One would consider it remarkable that the Bundesbank would consent to the destruction of the one great success story of central banking for the dubious mish-mash of a Eurocurrency issued by a tower of babel in the ECB. The answer is, of course, that the Bundesbank is quite convinced that no such thing will ever occur. The obstacle course to EMU is strewn with impossible conditions, and the Bundesbank keeps arguing that there should be absolutely no relaxation to these requirements. Furthermore, the Bundestag will have the final vote on the death of the mark. Only the most naive would consider the ECB and its currency achievable in the foreseeable future.

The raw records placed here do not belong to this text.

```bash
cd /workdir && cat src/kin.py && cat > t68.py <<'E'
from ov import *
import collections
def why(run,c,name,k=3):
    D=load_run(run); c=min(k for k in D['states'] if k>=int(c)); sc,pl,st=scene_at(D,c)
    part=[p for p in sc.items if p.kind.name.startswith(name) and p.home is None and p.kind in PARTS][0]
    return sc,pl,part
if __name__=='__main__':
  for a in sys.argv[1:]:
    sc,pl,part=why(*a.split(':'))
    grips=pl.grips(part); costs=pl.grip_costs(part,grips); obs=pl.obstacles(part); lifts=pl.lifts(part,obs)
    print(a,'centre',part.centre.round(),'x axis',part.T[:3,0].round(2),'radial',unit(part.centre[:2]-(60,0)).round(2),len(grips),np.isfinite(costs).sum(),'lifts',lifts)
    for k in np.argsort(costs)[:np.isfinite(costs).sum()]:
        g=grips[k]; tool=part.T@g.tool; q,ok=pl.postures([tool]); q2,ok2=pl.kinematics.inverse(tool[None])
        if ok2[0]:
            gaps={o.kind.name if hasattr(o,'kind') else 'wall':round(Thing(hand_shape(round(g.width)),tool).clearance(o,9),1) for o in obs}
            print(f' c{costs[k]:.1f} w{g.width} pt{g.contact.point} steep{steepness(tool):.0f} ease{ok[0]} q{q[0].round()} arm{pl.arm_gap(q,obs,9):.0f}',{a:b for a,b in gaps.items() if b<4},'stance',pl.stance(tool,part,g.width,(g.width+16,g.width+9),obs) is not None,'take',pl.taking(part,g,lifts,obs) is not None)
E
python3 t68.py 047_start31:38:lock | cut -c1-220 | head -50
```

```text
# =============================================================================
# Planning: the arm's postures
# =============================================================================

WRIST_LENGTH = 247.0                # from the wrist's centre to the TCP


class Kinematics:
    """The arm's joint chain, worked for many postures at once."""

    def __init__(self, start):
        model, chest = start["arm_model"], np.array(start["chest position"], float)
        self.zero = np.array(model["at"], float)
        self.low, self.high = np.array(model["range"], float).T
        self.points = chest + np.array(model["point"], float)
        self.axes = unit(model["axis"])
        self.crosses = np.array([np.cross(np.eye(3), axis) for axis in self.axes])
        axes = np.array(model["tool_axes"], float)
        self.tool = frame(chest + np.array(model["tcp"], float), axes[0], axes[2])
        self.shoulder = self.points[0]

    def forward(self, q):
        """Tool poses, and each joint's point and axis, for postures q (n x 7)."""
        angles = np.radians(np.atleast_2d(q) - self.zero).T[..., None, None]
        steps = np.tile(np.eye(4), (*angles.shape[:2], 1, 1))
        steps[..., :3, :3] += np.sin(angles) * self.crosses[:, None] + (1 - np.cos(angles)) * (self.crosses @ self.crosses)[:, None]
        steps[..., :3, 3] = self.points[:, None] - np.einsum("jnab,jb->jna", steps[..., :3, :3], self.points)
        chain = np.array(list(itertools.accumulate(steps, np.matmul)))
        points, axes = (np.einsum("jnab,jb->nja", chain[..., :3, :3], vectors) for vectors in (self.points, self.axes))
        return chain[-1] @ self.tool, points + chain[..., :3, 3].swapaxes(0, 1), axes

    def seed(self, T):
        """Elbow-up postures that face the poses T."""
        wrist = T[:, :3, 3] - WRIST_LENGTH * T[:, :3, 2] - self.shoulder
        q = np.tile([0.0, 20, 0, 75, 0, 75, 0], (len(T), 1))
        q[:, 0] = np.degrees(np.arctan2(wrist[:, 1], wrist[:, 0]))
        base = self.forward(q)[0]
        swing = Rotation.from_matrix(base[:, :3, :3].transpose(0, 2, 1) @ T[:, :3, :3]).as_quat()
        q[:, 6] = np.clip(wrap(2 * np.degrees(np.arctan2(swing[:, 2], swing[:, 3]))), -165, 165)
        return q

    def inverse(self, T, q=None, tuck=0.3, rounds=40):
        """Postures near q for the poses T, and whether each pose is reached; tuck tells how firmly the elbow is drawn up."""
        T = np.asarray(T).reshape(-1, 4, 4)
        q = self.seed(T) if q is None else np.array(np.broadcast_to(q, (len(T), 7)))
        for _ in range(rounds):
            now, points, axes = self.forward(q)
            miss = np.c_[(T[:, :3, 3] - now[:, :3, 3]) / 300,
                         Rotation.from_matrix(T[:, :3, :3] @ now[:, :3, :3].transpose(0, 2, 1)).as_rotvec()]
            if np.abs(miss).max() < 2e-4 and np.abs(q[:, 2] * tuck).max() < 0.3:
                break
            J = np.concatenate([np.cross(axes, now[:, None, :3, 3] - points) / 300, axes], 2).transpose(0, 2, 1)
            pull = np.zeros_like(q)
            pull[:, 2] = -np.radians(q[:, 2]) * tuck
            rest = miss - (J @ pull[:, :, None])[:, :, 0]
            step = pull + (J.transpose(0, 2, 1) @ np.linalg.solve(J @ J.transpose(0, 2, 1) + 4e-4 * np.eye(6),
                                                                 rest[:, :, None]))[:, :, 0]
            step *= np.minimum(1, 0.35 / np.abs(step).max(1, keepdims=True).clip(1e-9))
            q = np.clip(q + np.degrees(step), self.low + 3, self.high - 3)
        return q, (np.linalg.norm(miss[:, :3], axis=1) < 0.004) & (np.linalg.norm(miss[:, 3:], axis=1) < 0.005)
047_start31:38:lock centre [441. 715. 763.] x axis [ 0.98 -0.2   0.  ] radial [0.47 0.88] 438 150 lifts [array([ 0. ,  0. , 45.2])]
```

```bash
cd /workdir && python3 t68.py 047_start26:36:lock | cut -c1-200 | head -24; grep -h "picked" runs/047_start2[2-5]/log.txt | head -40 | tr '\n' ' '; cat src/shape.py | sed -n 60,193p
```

But there is an alternative, a stealthy alternative, which in my view is most likely. The old ERM was a system of exchange rates pegged de facto to the deutschemark. The Maastricht process was to tighten the pegs until they were absolutely fixed on the mark--with no band in which to wobble and no possibilities of realignment. Then the Bundesbank would be the de facto central bank of Europe and the deutschemark would be its currency. This is what was in the late Nicholas Ridley's mind when in 1990 he claimed that the ERM/EMU was "a German racket designed to take over the whole of Europe"--an idea which Marsh dismisses as "infantile."

This would lead to a final irony. One of the powerful motives behind the French promotion of the ERM and EMU is the desire for "symetrie," which is defined in the lexicon of French bureaucrats as "French control over German monetary policy." And there is little doubt that, if there were a Eurocurrency and an ECB, it would be dominated by the French and they would realize their ambition. But now it looks as though, if there is to be monetary integration of Europe, it will be the Bundesbank and Germany in control--precisely the opposite of the aims of ValŽry Giscard d'Estaing, Jacques Delors, and the great coterie of very able chauvinists in French public life. A delicious irony indeed.

Europe once again enslaved by the Germans? "Infantile?" As the Germans will rightly say, it will be a voluntary enslavement. No country is forced to fix its currency to the mark. And in economic terms it would not be a bad solution, provided the Bundesbank retains its independence and integrity. A big proviso indeed! Would we want to bet Europe's shop on it?